Микула шагнул навстречу несчастному и впервые с начала посещения стал виден отчетливо и ясно. Никто теперь не назвал бы юродивым молодого красавца, одетого в сверкающие белизной одежды. Глаза Микулы полыхнули огнем, он поднял руку открытой ладонью вперед и с брезгливым презрением отдал команду:

– На место, червяк!

Иван рухнул в кресло, как подкошенный, и глухо застонал, обхватив голову руками.

– Не плачь, Иванушка, не отчаивайся, – с горестным состраданием сказал Микула. – Ты, главное, старайся, и Господь поможет…

Иван отнял руки от мокрого лица и будничным голосом спросил:

– Может быть, убить меня, а Микула? Чего со мной возиться? Всем только лучше станет…

– А пекла не боишься?

– Боюсь. Так ведь все равно туда иду… ну, чуть пораньше, а людям полегчает…
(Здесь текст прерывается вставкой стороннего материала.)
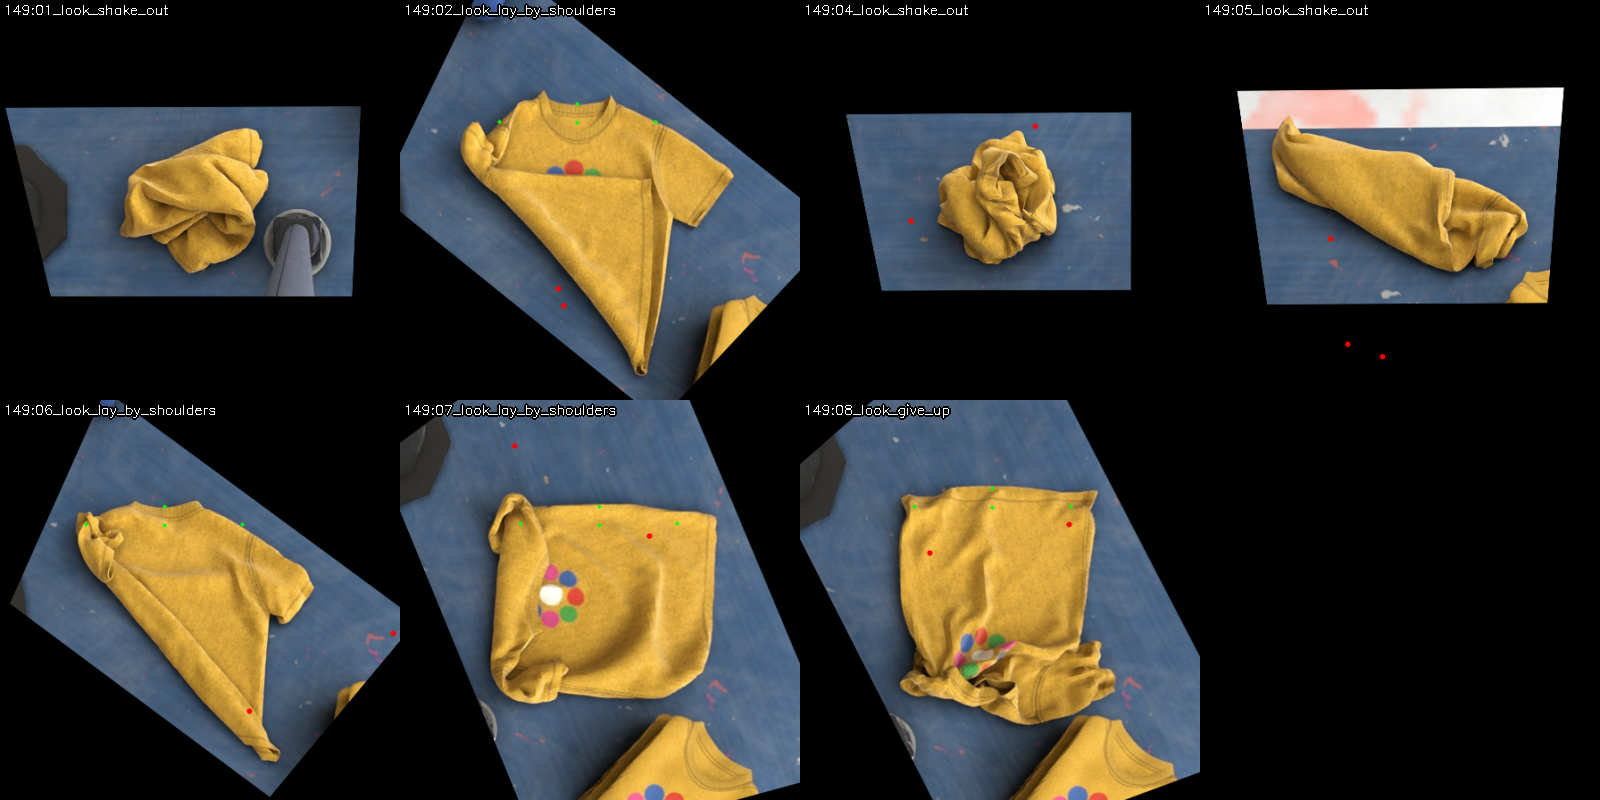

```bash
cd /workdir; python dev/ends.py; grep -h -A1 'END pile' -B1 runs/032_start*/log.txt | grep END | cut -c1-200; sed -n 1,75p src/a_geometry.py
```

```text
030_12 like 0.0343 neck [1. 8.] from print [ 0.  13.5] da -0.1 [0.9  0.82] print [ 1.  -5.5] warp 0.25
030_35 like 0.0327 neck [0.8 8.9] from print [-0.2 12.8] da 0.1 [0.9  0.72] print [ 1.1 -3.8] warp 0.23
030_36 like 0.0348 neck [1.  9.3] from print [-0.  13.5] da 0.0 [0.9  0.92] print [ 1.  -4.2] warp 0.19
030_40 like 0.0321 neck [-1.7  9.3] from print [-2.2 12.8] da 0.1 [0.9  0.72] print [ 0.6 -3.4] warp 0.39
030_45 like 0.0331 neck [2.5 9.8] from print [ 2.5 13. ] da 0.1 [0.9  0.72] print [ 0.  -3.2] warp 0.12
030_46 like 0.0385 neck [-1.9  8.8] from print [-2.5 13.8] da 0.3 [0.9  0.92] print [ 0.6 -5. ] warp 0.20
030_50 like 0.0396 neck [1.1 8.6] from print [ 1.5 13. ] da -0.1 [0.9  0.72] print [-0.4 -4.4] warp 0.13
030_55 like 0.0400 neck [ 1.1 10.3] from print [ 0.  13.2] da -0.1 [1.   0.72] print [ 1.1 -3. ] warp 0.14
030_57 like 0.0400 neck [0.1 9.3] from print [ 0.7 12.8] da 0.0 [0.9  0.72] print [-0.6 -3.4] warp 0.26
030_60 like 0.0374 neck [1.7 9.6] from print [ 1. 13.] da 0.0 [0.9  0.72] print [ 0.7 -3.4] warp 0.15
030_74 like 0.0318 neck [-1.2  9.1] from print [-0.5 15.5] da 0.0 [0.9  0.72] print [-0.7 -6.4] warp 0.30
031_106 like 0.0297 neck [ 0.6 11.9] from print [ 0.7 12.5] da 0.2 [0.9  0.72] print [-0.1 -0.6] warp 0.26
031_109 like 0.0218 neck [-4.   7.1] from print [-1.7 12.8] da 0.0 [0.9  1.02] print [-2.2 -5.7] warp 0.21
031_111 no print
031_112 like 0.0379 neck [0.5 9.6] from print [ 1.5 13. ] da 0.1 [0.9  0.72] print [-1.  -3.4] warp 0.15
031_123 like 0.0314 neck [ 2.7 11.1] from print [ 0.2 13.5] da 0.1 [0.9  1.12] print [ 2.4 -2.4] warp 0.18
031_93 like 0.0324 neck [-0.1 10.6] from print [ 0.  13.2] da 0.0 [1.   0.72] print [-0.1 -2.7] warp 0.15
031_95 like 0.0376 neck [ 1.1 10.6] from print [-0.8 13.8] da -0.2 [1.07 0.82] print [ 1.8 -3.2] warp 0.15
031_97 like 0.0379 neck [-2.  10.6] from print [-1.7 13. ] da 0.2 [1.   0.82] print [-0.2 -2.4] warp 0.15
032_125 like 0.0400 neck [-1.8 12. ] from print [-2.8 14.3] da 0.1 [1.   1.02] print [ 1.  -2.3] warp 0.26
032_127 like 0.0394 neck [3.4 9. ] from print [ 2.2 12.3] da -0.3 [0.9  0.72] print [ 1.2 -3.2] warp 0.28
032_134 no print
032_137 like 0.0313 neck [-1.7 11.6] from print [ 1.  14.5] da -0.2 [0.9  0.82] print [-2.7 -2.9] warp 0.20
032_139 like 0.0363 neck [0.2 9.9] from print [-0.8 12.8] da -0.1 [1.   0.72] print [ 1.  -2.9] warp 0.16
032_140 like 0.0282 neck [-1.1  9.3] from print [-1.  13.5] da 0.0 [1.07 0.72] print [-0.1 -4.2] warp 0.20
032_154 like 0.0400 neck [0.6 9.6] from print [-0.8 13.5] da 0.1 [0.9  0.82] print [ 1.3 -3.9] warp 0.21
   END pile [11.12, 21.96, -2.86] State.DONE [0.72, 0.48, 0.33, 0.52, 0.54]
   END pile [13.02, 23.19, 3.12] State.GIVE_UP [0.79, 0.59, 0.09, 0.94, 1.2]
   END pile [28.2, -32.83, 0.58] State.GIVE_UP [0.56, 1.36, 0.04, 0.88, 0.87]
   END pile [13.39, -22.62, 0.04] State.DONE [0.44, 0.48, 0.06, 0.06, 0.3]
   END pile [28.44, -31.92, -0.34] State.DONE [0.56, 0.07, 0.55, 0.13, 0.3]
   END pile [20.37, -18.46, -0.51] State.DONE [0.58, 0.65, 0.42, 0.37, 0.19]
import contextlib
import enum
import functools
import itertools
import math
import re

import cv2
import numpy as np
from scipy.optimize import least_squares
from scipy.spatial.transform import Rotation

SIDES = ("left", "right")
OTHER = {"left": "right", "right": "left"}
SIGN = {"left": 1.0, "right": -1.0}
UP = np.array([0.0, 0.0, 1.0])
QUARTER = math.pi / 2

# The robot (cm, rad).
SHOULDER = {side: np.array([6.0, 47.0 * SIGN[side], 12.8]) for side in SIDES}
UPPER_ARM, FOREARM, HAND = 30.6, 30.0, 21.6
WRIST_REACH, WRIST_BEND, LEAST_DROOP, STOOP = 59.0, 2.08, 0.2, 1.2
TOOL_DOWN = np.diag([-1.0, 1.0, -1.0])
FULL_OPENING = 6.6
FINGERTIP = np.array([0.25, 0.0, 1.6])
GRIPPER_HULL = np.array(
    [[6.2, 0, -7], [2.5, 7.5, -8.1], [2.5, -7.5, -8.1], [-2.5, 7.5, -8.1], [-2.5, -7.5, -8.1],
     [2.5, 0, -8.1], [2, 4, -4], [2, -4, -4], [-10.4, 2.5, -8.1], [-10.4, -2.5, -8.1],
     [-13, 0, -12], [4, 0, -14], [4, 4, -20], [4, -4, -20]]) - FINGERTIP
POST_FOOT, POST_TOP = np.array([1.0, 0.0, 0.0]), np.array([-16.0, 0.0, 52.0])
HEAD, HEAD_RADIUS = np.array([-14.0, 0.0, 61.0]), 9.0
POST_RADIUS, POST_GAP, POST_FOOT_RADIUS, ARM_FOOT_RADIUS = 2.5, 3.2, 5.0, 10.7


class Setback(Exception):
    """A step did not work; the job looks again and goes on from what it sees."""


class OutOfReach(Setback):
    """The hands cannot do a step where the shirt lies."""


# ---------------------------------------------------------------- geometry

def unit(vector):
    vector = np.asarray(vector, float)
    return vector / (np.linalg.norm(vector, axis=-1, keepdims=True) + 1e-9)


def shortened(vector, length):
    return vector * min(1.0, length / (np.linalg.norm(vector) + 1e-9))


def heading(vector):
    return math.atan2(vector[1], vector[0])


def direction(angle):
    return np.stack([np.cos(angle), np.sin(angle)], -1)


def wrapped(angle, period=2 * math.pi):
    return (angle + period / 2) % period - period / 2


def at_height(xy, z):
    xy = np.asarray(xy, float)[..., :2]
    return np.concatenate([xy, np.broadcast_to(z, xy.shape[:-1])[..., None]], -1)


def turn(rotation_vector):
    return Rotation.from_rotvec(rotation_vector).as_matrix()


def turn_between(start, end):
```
– Не полегчает, Иванушка, в том-то и дело. Исправить все, что ты наворотил, невозможно, это так. Но только вот любит тебя Господь и не хочет твоей гибели. Да и силы в тебе – немерено, жалко впустую потратить; и царем ты можешь очень хорошим быть… был же когда-то, помнишь? А покаяние, вот только что, у тебя было настоящим. Немного, самую малость, но было! Это когда ты о людях подумал, а не о себе. Встает блудный сын, встает, не хочет больше валяться со свиньями. Вставай, Иванушка.

– Постараюсь, – без надежды в голосе сказал Иван. – Микула… ты вот червяка моего, проклятого, на место послал. Значит, слушается он тебя?

– Пусть только попробует не послушаться! – усмехнулся Микула.